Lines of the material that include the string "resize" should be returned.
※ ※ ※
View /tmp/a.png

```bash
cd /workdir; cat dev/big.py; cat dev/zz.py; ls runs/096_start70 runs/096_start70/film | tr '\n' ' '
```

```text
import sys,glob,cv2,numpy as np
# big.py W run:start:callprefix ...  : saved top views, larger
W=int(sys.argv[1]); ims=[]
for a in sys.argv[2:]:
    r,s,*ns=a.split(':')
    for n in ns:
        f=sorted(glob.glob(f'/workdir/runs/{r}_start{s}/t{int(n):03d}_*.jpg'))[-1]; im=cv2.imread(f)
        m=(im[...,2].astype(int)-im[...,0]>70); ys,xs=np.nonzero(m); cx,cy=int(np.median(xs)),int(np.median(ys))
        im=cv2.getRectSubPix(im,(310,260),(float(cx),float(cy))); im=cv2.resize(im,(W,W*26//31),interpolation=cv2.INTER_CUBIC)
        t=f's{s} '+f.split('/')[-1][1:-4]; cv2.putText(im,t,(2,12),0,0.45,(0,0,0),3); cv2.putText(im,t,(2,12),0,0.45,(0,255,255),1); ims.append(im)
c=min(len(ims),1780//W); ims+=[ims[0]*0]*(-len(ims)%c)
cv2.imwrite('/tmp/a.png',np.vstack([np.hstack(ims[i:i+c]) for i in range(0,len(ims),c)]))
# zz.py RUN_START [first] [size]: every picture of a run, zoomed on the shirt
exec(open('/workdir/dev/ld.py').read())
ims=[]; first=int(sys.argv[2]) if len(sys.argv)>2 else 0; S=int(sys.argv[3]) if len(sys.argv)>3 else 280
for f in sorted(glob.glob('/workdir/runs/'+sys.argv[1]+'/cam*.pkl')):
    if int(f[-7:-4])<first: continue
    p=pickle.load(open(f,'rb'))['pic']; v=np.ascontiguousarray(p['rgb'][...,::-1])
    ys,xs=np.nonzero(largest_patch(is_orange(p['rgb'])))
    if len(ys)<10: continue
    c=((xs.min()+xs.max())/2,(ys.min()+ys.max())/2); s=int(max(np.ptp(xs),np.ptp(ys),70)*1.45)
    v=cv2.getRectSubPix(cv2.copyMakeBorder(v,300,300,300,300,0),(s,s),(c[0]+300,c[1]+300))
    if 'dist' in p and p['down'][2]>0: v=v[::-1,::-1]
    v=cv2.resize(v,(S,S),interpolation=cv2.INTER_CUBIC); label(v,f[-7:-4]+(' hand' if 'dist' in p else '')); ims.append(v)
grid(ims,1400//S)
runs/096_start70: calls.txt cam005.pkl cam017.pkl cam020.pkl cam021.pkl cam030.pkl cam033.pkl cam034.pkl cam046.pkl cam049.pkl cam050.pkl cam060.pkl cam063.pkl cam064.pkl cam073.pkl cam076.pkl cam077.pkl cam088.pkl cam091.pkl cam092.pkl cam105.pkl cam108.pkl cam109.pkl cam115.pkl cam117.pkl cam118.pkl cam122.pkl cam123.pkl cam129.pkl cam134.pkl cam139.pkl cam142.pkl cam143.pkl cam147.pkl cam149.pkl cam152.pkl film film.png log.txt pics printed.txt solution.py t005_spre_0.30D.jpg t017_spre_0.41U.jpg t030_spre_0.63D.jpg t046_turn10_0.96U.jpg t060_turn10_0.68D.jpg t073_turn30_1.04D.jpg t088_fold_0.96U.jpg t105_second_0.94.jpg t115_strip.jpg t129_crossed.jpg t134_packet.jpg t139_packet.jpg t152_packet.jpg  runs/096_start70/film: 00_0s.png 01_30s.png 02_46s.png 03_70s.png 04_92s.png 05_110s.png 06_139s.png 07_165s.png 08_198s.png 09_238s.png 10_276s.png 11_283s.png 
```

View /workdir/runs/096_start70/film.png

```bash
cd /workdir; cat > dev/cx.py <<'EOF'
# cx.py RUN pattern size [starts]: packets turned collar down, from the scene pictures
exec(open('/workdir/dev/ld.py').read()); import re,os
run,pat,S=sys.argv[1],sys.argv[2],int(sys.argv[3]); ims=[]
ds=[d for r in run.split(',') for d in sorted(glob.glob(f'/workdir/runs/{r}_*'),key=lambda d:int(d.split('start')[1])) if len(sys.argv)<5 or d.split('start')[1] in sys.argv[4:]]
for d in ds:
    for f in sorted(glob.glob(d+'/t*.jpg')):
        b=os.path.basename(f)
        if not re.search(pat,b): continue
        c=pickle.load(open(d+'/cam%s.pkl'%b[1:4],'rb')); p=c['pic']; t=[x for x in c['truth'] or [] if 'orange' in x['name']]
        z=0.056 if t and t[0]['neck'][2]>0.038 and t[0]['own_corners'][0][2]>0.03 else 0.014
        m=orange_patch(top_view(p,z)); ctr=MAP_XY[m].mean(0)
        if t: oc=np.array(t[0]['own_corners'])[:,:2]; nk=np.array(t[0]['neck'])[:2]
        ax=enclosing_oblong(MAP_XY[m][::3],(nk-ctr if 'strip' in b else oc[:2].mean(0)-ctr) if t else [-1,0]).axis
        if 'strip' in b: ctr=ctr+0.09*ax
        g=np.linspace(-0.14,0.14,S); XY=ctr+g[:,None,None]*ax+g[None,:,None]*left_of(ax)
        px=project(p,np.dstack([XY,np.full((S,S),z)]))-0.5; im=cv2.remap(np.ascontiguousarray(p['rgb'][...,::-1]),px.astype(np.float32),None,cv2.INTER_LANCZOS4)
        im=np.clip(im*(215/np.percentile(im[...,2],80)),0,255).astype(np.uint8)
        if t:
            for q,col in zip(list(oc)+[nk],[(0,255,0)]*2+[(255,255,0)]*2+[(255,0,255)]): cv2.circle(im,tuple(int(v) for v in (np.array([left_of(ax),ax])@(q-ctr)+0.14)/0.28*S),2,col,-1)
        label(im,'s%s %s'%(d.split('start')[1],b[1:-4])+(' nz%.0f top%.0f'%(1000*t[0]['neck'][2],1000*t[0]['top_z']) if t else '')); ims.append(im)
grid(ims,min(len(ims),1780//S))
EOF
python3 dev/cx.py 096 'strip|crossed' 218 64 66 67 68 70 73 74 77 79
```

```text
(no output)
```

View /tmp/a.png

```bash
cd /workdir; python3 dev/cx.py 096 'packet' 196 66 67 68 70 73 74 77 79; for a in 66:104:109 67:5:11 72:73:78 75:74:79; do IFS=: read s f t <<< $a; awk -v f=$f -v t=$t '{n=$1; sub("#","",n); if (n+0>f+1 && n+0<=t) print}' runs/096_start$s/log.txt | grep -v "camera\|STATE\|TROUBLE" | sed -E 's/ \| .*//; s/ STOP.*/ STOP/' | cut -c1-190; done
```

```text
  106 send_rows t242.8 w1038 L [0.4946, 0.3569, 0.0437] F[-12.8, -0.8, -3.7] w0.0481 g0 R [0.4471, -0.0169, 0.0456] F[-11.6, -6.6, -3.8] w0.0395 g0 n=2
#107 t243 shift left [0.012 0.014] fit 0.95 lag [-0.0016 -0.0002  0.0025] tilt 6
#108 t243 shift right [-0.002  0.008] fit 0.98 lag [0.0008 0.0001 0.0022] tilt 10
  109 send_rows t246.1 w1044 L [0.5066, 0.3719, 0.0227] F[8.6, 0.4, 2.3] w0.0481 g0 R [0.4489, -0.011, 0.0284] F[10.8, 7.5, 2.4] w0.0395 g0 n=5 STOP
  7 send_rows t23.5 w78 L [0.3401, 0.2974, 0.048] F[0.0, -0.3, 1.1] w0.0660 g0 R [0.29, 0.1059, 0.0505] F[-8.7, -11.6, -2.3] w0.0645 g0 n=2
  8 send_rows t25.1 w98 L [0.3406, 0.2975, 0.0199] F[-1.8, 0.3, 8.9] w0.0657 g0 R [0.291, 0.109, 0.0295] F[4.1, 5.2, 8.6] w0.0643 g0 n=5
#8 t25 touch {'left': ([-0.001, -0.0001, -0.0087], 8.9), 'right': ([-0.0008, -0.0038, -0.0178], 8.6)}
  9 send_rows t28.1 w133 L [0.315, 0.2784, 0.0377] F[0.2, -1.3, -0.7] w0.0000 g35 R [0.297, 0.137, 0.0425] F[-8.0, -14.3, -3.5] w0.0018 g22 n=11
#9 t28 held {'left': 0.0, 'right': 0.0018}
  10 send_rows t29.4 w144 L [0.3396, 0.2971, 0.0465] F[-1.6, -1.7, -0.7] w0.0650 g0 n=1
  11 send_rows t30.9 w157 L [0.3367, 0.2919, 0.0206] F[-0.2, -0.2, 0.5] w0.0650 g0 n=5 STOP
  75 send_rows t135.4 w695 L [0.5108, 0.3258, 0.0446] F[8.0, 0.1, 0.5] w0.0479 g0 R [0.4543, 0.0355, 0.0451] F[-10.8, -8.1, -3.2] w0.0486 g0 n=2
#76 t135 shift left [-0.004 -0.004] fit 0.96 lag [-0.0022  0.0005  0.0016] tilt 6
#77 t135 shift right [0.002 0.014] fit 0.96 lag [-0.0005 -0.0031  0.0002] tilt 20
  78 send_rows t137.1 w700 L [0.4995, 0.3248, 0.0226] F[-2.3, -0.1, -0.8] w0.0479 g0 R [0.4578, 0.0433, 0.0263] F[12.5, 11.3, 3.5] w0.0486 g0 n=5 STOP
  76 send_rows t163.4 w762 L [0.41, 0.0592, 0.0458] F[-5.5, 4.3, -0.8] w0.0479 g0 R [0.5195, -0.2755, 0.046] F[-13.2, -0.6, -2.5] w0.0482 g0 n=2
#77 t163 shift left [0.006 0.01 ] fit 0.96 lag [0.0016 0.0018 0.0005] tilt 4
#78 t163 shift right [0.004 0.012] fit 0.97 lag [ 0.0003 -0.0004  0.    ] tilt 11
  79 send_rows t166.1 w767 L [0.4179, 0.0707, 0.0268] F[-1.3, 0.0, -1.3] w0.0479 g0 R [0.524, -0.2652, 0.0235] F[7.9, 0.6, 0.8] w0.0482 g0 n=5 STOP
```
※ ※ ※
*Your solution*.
        im=cv2.getRectSubPix(im,(310,260),(float(cx),float(cy))); im=cv2.resize(im,(W,W*26//31),interpolation=cv2.INTER_CUBIC)
    v=cv2.resize(v,(S,S),interpolation=cv2.INTER_CUBIC); label(v,f[-7:-4]+(' hand' if 'dist' in p else '')); ims.append(v)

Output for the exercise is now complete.